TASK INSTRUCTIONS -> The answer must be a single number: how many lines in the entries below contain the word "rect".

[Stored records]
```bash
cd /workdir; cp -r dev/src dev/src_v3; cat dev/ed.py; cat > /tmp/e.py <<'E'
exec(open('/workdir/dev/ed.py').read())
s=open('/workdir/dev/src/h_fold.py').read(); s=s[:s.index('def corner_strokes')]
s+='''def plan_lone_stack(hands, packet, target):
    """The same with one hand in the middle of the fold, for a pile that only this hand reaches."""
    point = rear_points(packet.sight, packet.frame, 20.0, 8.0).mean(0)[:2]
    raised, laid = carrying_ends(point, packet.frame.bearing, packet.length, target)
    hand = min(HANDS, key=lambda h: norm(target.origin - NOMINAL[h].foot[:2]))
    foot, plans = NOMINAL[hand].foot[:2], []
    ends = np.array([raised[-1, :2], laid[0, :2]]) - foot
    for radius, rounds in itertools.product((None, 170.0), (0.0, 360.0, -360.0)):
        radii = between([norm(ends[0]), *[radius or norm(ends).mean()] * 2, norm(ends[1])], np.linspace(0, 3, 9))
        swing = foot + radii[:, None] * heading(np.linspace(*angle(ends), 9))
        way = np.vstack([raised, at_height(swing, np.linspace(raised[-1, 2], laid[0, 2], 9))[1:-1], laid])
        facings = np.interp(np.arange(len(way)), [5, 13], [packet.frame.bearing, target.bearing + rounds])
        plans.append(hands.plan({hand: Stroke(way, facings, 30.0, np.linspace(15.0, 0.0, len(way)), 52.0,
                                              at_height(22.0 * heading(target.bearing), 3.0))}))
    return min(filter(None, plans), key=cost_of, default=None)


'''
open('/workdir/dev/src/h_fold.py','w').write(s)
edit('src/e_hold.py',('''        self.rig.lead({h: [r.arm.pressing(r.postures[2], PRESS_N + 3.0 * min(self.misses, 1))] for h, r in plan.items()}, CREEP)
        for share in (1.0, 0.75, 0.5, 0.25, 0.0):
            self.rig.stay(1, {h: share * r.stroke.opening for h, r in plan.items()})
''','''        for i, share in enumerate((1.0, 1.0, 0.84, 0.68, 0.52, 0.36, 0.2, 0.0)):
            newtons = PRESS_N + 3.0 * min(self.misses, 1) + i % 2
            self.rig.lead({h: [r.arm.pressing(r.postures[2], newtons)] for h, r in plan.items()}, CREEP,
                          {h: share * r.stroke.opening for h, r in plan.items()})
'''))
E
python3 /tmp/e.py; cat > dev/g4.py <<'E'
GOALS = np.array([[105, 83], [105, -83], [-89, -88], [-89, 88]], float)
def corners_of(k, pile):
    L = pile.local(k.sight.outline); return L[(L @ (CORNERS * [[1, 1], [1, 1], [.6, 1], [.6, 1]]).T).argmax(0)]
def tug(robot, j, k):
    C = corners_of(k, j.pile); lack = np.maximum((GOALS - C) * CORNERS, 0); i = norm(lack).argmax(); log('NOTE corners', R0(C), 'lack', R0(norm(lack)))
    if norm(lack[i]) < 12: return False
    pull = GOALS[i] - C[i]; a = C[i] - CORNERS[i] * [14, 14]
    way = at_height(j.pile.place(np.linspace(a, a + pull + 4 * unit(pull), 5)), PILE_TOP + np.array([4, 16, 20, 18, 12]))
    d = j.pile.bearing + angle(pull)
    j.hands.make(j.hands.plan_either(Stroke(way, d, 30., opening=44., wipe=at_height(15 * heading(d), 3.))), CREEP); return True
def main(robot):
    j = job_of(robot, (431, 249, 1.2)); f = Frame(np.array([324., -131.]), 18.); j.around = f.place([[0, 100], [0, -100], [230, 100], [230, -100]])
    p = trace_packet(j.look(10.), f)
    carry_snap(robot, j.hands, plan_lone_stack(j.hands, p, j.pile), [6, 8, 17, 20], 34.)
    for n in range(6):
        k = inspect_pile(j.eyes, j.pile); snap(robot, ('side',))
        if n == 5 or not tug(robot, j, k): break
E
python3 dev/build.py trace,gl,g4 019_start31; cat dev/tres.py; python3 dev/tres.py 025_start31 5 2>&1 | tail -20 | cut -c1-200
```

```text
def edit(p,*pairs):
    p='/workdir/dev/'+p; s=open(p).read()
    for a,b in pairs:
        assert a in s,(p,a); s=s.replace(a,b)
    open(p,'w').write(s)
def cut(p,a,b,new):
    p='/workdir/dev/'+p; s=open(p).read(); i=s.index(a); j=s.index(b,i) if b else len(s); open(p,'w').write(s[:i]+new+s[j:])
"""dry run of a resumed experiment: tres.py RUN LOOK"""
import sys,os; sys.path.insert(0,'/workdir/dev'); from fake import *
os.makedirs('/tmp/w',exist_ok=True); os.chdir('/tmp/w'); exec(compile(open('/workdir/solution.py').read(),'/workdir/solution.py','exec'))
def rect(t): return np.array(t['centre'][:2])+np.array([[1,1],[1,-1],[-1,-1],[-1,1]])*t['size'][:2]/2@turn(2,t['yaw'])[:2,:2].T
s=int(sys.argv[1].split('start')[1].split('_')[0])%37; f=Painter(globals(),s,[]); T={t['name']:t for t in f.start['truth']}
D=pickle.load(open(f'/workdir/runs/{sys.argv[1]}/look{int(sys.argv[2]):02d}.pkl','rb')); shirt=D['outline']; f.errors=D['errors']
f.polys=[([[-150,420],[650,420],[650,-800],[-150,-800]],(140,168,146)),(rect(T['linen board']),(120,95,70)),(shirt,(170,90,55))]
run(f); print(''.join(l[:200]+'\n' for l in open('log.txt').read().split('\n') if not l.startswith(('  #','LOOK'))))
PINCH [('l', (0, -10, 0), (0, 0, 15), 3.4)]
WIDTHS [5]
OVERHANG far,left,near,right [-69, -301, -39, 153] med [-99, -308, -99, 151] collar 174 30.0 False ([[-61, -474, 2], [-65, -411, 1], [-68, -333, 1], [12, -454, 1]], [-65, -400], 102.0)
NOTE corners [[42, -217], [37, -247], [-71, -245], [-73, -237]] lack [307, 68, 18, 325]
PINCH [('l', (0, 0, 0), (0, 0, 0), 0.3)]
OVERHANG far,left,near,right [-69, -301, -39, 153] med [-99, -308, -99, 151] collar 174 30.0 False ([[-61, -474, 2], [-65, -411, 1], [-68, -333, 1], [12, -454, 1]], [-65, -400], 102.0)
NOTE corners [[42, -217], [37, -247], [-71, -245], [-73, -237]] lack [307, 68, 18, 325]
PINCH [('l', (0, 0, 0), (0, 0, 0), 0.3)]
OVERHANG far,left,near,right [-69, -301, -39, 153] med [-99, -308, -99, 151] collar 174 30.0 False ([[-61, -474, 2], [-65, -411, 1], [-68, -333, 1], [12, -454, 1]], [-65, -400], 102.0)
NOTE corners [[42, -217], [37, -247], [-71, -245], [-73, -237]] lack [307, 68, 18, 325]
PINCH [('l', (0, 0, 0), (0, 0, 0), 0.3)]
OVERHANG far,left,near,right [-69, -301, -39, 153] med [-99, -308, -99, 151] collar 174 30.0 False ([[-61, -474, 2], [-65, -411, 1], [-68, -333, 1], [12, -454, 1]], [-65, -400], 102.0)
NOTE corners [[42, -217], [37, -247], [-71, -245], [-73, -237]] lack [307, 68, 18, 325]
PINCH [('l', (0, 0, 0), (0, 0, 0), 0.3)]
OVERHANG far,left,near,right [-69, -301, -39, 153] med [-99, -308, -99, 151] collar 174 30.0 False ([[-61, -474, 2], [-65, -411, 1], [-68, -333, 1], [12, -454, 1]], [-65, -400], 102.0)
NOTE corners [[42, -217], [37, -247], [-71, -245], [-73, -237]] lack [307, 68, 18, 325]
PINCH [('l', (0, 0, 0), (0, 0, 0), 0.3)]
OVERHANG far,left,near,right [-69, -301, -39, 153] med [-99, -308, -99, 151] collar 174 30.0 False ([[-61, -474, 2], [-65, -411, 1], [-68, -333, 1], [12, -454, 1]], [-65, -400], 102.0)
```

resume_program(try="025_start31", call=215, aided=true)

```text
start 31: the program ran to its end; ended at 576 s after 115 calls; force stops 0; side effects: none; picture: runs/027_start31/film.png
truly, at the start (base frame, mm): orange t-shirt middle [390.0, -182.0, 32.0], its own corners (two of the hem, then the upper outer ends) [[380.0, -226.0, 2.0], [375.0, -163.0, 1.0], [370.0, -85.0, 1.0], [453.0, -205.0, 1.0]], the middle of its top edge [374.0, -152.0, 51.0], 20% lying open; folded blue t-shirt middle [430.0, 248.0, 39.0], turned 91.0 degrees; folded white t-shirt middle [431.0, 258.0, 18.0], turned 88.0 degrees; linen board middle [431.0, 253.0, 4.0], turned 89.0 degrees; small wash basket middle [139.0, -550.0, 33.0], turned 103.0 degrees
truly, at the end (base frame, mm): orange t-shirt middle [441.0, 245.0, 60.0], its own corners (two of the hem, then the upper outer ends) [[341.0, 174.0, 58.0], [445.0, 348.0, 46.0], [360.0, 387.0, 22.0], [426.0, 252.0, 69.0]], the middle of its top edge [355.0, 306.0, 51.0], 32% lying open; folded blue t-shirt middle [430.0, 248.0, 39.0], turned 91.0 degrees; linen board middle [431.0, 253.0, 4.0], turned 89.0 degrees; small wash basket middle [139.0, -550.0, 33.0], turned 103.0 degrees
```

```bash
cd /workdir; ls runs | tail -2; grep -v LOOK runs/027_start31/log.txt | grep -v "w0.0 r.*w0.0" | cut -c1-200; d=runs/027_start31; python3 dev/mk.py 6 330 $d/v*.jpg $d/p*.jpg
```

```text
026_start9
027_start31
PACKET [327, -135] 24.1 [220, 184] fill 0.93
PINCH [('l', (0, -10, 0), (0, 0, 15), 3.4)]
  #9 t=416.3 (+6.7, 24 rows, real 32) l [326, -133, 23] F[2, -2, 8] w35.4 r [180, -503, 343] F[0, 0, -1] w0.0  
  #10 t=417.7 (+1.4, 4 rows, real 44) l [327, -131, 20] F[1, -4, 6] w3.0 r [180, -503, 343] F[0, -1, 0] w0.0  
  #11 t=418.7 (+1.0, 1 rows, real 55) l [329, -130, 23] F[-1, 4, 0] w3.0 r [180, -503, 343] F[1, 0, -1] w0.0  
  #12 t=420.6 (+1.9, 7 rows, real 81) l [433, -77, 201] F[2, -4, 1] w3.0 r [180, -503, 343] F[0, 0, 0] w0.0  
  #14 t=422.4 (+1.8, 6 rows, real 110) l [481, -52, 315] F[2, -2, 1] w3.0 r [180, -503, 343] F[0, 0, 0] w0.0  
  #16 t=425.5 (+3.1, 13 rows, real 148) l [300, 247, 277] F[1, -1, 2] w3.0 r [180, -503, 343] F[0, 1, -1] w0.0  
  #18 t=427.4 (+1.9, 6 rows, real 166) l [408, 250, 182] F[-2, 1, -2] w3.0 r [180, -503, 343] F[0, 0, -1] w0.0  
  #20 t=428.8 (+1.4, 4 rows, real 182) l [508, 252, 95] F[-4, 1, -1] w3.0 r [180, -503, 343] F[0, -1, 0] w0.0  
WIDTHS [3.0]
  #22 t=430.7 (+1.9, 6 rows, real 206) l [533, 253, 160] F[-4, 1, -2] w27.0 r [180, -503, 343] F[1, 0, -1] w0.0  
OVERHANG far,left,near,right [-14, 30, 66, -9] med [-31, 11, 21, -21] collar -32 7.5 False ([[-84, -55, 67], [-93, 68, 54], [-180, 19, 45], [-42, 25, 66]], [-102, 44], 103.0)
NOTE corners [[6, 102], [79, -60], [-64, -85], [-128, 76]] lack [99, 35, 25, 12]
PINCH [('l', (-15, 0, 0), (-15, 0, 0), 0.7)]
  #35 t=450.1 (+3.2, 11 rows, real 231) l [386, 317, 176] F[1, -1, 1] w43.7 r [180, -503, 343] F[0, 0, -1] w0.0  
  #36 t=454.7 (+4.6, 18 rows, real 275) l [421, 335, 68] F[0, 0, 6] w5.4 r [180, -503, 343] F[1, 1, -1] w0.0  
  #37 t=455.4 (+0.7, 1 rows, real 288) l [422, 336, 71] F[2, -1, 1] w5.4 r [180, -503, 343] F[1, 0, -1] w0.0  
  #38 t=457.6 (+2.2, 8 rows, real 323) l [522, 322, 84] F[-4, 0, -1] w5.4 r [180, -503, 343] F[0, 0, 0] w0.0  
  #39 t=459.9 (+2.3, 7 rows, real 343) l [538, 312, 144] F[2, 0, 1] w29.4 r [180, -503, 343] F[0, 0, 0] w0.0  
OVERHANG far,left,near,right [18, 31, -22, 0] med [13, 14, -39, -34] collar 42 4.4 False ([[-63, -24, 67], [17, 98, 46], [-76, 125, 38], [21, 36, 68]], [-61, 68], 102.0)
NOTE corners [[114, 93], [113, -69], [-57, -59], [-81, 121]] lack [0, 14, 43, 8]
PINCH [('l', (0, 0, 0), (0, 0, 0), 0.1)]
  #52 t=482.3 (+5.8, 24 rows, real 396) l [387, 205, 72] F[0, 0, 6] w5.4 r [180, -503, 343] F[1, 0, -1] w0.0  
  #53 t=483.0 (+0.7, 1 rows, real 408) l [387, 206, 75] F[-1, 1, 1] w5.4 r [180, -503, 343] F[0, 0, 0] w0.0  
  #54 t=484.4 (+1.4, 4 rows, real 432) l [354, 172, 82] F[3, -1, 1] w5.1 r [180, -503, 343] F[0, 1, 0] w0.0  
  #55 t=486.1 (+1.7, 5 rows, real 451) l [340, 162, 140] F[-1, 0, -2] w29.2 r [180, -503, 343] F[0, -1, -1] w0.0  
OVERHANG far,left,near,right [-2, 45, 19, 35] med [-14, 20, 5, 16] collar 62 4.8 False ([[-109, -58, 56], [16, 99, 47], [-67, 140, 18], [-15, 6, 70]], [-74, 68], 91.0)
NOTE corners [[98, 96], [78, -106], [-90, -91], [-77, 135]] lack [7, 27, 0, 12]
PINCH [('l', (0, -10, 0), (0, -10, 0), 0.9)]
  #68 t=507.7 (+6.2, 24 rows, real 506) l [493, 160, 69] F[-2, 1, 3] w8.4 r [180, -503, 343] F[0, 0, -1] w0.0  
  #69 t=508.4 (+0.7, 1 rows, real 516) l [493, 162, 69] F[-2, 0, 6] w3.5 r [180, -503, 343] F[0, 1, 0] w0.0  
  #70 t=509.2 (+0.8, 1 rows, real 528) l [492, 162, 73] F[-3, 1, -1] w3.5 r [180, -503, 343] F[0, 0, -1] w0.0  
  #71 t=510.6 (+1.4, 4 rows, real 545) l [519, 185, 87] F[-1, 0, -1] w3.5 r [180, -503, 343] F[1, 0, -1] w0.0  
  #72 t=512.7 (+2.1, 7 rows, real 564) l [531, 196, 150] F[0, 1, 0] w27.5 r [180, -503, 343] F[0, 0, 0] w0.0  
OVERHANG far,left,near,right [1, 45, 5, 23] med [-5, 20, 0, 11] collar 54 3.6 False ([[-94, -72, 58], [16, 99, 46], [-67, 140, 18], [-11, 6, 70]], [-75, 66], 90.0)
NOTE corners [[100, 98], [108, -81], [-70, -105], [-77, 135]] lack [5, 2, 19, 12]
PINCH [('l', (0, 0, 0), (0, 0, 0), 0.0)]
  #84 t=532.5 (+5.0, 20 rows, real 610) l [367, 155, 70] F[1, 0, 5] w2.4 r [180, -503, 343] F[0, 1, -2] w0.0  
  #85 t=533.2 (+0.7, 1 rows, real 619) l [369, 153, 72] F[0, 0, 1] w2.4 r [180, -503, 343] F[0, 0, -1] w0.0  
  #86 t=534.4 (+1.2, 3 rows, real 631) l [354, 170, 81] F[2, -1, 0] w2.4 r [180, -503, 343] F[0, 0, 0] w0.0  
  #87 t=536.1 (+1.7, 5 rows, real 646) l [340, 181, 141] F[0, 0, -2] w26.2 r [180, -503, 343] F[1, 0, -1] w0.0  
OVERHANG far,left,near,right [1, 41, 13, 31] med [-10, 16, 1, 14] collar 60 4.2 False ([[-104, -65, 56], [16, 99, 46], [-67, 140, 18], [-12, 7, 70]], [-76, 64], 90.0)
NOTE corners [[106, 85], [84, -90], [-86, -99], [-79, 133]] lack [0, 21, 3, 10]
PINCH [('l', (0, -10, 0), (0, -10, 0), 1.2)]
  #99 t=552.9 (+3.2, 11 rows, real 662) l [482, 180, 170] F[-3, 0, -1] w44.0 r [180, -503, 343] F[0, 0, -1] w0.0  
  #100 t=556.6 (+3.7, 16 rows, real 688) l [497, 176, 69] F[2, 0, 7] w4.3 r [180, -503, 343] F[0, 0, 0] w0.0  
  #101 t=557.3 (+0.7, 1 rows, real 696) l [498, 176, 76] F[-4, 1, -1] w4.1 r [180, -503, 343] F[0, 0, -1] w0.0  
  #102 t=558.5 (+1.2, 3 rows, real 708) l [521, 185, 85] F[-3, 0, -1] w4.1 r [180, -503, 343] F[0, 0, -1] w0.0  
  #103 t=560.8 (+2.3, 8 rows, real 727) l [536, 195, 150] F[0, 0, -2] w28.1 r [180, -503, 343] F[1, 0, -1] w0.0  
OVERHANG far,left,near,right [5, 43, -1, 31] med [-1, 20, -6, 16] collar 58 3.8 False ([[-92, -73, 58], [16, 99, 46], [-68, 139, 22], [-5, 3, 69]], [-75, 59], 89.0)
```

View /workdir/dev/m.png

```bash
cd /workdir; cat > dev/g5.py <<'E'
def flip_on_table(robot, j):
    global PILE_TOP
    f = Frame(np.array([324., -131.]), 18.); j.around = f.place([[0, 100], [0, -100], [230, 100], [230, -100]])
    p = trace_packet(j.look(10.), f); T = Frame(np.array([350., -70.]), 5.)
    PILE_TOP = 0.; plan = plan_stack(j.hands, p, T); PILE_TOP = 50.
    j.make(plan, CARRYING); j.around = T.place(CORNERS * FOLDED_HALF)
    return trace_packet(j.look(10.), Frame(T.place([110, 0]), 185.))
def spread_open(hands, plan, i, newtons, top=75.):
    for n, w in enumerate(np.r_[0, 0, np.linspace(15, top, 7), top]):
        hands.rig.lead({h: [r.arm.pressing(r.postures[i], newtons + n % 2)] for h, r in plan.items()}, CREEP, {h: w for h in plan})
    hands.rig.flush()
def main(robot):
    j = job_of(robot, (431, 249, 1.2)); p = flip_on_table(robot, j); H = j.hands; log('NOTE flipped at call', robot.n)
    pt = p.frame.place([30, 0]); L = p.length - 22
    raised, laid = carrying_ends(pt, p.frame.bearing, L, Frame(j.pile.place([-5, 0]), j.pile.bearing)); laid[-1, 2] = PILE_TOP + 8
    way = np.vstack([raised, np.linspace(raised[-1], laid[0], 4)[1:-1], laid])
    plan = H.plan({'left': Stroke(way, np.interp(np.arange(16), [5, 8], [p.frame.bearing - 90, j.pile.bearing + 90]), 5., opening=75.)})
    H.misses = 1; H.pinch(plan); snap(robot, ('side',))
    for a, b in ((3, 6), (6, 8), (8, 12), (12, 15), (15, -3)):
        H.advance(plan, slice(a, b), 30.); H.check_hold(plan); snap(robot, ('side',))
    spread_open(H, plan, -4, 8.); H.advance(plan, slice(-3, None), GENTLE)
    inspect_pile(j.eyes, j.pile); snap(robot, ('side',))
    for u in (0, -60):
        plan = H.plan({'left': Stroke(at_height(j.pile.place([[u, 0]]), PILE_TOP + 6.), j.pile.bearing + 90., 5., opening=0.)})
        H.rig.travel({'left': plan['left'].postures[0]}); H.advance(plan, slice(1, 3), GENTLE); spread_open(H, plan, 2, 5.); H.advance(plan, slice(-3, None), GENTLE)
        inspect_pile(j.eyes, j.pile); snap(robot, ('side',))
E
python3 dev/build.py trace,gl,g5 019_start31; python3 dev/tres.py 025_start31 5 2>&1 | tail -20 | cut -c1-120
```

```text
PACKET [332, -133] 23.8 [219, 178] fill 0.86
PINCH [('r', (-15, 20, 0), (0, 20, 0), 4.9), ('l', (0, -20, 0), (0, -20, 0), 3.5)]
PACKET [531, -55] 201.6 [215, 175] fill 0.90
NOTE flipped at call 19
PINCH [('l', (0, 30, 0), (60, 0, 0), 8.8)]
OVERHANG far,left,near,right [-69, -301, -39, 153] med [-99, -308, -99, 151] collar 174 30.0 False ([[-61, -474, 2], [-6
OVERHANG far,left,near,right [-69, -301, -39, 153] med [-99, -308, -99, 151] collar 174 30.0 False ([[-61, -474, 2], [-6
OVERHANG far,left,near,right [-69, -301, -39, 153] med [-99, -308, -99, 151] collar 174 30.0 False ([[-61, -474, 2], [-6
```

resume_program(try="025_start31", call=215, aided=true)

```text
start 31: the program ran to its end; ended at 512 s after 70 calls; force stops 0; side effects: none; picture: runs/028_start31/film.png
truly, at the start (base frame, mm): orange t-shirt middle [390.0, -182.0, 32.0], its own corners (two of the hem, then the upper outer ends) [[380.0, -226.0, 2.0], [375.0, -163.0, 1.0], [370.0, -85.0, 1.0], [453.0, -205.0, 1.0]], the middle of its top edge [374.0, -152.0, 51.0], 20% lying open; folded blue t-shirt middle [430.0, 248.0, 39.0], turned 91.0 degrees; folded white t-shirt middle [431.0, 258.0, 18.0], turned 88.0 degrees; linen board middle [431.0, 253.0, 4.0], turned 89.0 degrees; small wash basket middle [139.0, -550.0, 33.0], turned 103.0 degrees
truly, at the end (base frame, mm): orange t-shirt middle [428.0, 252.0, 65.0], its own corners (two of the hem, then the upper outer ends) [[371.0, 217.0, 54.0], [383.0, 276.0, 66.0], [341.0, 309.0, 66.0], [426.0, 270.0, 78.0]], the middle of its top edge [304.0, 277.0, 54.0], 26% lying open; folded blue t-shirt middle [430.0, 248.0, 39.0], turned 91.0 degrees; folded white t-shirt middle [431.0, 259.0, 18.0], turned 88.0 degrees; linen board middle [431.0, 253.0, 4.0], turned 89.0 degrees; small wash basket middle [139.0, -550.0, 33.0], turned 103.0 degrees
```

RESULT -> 2